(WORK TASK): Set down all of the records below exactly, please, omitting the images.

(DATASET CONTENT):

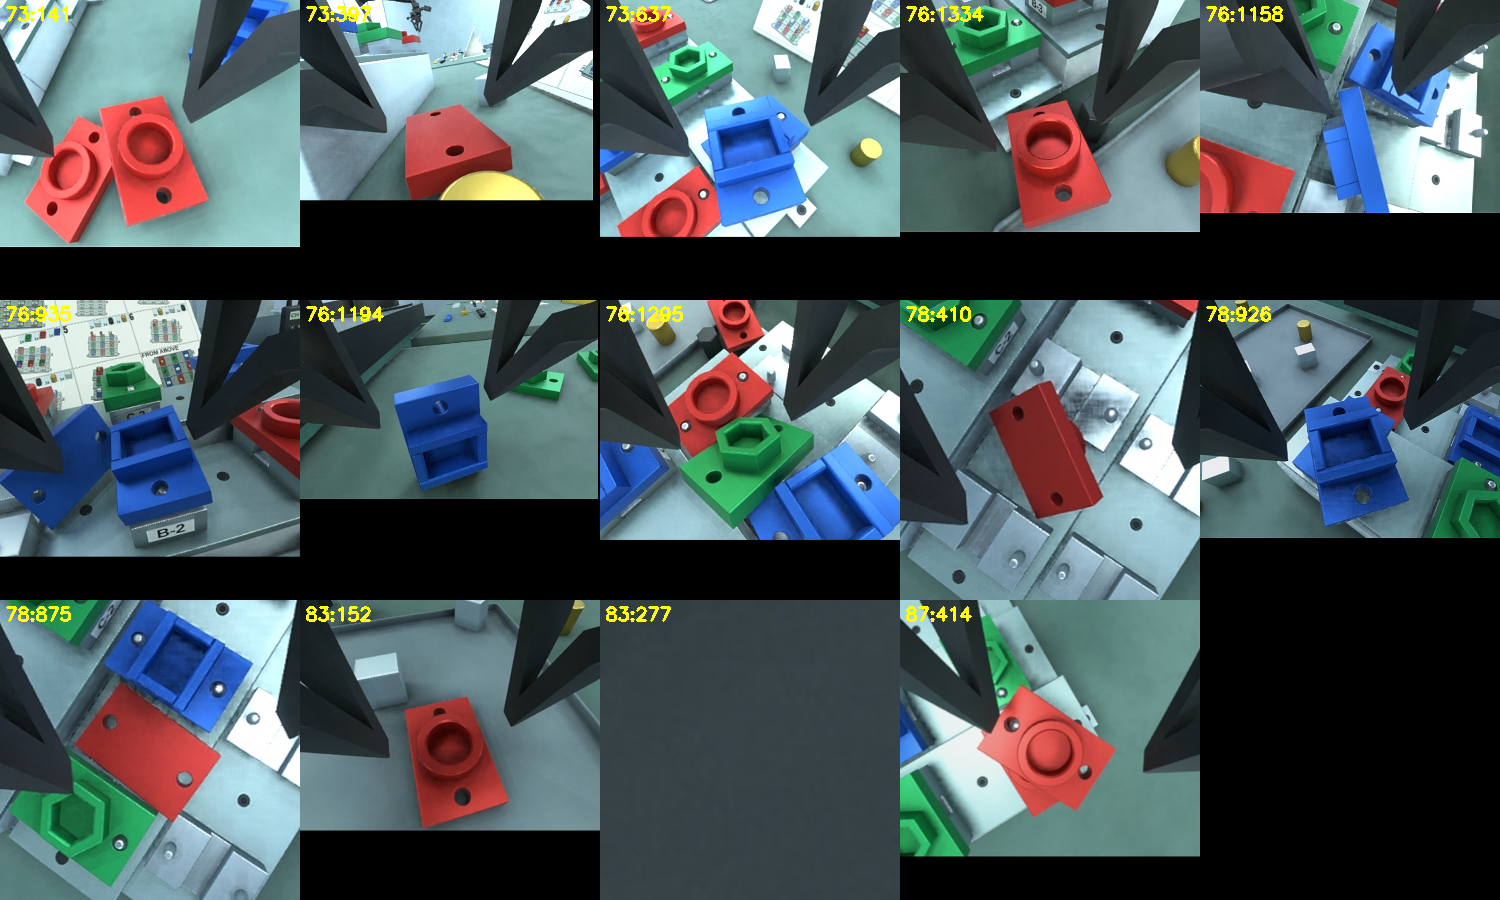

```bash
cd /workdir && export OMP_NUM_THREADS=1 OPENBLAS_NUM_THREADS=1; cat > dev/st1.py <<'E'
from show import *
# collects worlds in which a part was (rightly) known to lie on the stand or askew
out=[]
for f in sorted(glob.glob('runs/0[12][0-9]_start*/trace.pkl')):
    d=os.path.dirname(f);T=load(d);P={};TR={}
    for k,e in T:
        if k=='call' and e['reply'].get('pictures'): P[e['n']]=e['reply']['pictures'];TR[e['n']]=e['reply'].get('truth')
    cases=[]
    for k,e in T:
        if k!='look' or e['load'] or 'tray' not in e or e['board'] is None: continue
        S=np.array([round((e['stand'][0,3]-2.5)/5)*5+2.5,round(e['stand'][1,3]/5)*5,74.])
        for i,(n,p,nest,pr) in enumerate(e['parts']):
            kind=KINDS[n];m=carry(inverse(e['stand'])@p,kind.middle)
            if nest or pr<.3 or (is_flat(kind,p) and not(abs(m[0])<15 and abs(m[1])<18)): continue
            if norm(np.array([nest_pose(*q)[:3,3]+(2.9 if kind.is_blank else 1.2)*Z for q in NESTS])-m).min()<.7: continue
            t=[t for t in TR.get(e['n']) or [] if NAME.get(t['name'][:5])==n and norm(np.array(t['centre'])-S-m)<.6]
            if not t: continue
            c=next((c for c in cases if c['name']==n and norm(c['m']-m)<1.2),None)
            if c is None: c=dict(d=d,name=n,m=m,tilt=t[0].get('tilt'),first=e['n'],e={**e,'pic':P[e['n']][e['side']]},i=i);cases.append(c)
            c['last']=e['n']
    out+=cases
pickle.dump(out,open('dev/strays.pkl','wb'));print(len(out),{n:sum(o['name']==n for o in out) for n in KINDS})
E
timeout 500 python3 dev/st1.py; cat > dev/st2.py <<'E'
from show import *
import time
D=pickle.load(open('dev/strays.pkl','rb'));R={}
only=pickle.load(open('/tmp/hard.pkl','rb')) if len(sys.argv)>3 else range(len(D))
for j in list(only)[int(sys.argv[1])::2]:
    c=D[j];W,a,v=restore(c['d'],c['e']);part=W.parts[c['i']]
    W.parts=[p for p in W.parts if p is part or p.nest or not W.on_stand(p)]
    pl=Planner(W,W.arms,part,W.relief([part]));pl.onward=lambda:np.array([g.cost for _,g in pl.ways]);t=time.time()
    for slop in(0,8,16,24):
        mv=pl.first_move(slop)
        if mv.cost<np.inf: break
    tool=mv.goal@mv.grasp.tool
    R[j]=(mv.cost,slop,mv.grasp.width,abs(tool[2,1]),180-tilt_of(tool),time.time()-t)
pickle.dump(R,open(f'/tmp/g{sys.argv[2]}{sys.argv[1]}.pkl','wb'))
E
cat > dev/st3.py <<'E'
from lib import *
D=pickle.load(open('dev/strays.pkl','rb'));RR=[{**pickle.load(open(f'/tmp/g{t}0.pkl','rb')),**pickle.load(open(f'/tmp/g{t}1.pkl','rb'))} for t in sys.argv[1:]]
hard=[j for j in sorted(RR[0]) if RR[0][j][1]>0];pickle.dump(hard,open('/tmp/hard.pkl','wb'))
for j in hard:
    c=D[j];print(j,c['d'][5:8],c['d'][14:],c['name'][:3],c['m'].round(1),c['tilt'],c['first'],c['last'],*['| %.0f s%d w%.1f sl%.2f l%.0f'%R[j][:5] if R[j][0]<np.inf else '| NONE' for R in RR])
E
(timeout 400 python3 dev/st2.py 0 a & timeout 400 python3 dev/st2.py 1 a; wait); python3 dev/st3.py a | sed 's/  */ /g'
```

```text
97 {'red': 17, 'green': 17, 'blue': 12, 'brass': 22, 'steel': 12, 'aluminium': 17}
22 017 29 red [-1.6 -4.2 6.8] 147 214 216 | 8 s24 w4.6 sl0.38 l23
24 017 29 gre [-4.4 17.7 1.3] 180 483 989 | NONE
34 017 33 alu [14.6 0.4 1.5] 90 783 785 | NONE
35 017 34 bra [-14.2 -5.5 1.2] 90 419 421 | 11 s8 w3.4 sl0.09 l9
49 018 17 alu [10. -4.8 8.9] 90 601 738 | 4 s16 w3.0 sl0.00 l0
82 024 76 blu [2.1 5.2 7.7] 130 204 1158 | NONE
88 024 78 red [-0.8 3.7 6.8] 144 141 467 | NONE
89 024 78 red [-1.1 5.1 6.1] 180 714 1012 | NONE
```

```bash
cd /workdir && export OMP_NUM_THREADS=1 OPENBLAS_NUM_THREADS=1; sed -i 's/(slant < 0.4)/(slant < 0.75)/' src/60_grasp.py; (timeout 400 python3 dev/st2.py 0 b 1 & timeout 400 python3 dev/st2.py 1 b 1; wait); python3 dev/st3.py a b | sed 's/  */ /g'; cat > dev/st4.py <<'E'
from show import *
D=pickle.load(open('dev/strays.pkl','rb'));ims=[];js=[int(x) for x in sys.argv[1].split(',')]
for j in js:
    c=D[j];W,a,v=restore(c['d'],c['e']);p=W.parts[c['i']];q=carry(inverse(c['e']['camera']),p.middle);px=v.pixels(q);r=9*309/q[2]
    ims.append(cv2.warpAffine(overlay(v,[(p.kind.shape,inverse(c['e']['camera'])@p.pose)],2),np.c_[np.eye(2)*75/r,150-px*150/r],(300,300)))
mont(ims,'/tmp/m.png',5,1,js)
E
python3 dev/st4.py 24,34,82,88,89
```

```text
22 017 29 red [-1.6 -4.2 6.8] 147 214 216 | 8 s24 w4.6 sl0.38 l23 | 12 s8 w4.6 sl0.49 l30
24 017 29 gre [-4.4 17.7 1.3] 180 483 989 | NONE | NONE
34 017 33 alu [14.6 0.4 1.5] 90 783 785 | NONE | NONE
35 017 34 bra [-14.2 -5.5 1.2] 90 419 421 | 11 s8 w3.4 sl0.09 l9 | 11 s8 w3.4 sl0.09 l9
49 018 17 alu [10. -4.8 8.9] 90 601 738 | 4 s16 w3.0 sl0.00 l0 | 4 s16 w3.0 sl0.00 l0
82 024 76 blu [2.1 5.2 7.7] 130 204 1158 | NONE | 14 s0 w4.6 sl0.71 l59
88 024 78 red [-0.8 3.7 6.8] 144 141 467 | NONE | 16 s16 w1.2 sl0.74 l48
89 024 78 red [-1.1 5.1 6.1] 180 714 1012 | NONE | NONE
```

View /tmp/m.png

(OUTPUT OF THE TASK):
```bash
cd /workdir && export OMP_NUM_THREADS=1 OPENBLAS_NUM_THREADS=1; cat > dev/st1.py <<'E'
from show import *
# collects worlds in which a part was (rightly) known to lie on the stand or askew
out=[]
for f in sorted(glob.glob('runs/0[12][0-9]_start*/trace.pkl')):
    d=os.path.dirname(f);T=load(d);P={};TR={}
    for k,e in T:
        if k=='call' and e['reply'].get('pictures'): P[e['n']]=e['reply']['pictures'];TR[e['n']]=e['reply'].get('truth')
    cases=[]
    for k,e in T:
        if k!='look' or e['load'] or 'tray' not in e or e['board'] is None: continue
        S=np.array([round((e['stand'][0,3]-2.5)/5)*5+2.5,round(e['stand'][1,3]/5)*5,74.])
        for i,(n,p,nest,pr) in enumerate(e['parts']):
            kind=KINDS[n];m=carry(inverse(e['stand'])@p,kind.middle)
            if nest or pr<.3 or (is_flat(kind,p) and not(abs(m[0])<15 and abs(m[1])<18)): continue
            if norm(np.array([nest_pose(*q)[:3,3]+(2.9 if kind.is_blank else 1.2)*Z for q in NESTS])-m).min()<.7: continue
            t=[t for t in TR.get(e['n']) or [] if NAME.get(t['name'][:5])==n and norm(np.array(t['centre'])-S-m)<.6]
            if not t: continue
            c=next((c for c in cases if c['name']==n and norm(c['m']-m)<1.2),None)
            if c is None: c=dict(d=d,name=n,m=m,tilt=t[0].get('tilt'),first=e['n'],e={**e,'pic':P[e['n']][e['side']]},i=i);cases.append(c)
            c['last']=e['n']
    out+=cases
pickle.dump(out,open('dev/strays.pkl','wb'));print(len(out),{n:sum(o['name']==n for o in out) for n in KINDS})
E
timeout 500 python3 dev/st1.py; cat > dev/st2.py <<'E'
from show import *
import time
D=pickle.load(open('dev/strays.pkl','rb'));R={}
only=pickle.load(open('/tmp/hard.pkl','rb')) if len(sys.argv)>3 else range(len(D))
for j in list(only)[int(sys.argv[1])::2]:
    c=D[j];W,a,v=restore(c['d'],c['e']);part=W.parts[c['i']]
    W.parts=[p for p in W.parts if p is part or p.nest or not W.on_stand(p)]
    pl=Planner(W,W.arms,part,W.relief([part]));pl.onward=lambda:np.array([g.cost for _,g in pl.ways]);t=time.time()
    for slop in(0,8,16,24):
        mv=pl.first_move(slop)
        if mv.cost<np.inf: break
    tool=mv.goal@mv.grasp.tool
    R[j]=(mv.cost,slop,mv.grasp.width,abs(tool[2,1]),180-tilt_of(tool),time.time()-t)
pickle.dump(R,open(f'/tmp/g{sys.argv[2]}{sys.argv[1]}.pkl','wb'))
E
cat > dev/st3.py <<'E'
from lib import *
D=pickle.load(open('dev/strays.pkl','rb'));RR=[{**pickle.load(open(f'/tmp/g{t}0.pkl','rb')),**pickle.load(open(f'/tmp/g{t}1.pkl','rb'))} for t in sys.argv[1:]]
hard=[j for j in sorted(RR[0]) if RR[0][j][1]>0];pickle.dump(hard,open('/tmp/hard.pkl','wb'))
for j in hard:
    c=D[j];print(j,c['d'][5:8],c['d'][14:],c['name'][:3],c['m'].round(1),c['tilt'],c['first'],c['last'],*['| %.0f s%d w%.1f sl%.2f l%.0f'%R[j][:5] if R[j][0]<np.inf else '| NONE' for R in RR])
E
(timeout 400 python3 dev/st2.py 0 a & timeout 400 python3 dev/st2.py 1 a; wait); python3 dev/st3.py a | sed 's/  */ /g'
```

```text
97 {'red': 17, 'green': 17, 'blue': 12, 'brass': 22, 'steel': 12, 'aluminium': 17}
22 017 29 red [-1.6 -4.2 6.8] 147 214 216 | 8 s24 w4.6 sl0.38 l23
24 017 29 gre [-4.4 17.7 1.3] 180 483 989 | NONE
34 017 33 alu [14.6 0.4 1.5] 90 783 785 | NONE
35 017 34 bra [-14.2 -5.5 1.2] 90 419 421 | 11 s8 w3.4 sl0.09 l9
49 018 17 alu [10. -4.8 8.9] 90 601 738 | 4 s16 w3.0 sl0.00 l0
82 024 76 blu [2.1 5.2 7.7] 130 204 1158 | NONE
88 024 78 red [-0.8 3.7 6.8] 144 141 467 | NONE
89 024 78 red [-1.1 5.1 6.1] 180 714 1012 | NONE
```

```bash
cd /workdir && export OMP_NUM_THREADS=1 OPENBLAS_NUM_THREADS=1; sed -i 's/(slant < 0.4)/(slant < 0.75)/' src/60_grasp.py; (timeout 400 python3 dev/st2.py 0 b 1 & timeout 400 python3 dev/st2.py 1 b 1; wait); python3 dev/st3.py a b | sed 's/  */ /g'; cat > dev/st4.py <<'E'
from show import *
D=pickle.load(open('dev/strays.pkl','rb'));ims=[];js=[int(x) for x in sys.argv[1].split(',')]
for j in js:
    c=D[j];W,a,v=restore(c['d'],c['e']);p=W.parts[c['i']];q=carry(inverse(c['e']['camera']),p.middle);px=v.pixels(q);r=9*309/q[2]
    ims.append(cv2.warpAffine(overlay(v,[(p.kind.shape,inverse(c['e']['camera'])@p.pose)],2),np.c_[np.eye(2)*75/r,150-px*150/r],(300,300)))
mont(ims,'/tmp/m.png',5,1,js)
E
python3 dev/st4.py 24,34,82,88,89
```

```text
22 017 29 red [-1.6 -4.2 6.8] 147 214 216 | 8 s24 w4.6 sl0.38 l23 | 12 s8 w4.6 sl0.49 l30
24 017 29 gre [-4.4 17.7 1.3] 180 483 989 | NONE | NONE
34 017 33 alu [14.6 0.4 1.5] 90 783 785 | NONE | NONE
35 017 34 bra [-14.2 -5.5 1.2] 90 419 421 | 11 s8 w3.4 sl0.09 l9 | 11 s8 w3.4 sl0.09 l9
49 018 17 alu [10. -4.8 8.9] 90 601 738 | 4 s16 w3.0 sl0.00 l0 | 4 s16 w3.0 sl0.00 l0
82 024 76 blu [2.1 5.2 7.7] 130 204 1158 | NONE | 14 s0 w4.6 sl0.71 l59
88 024 78 red [-0.8 3.7 6.8] 144 141 467 | NONE | 16 s16 w1.2 sl0.74 l48
89 024 78 red [-1.1 5.1 6.1] 180 714 1012 | NONE | NONE
```

View /tmp/m.png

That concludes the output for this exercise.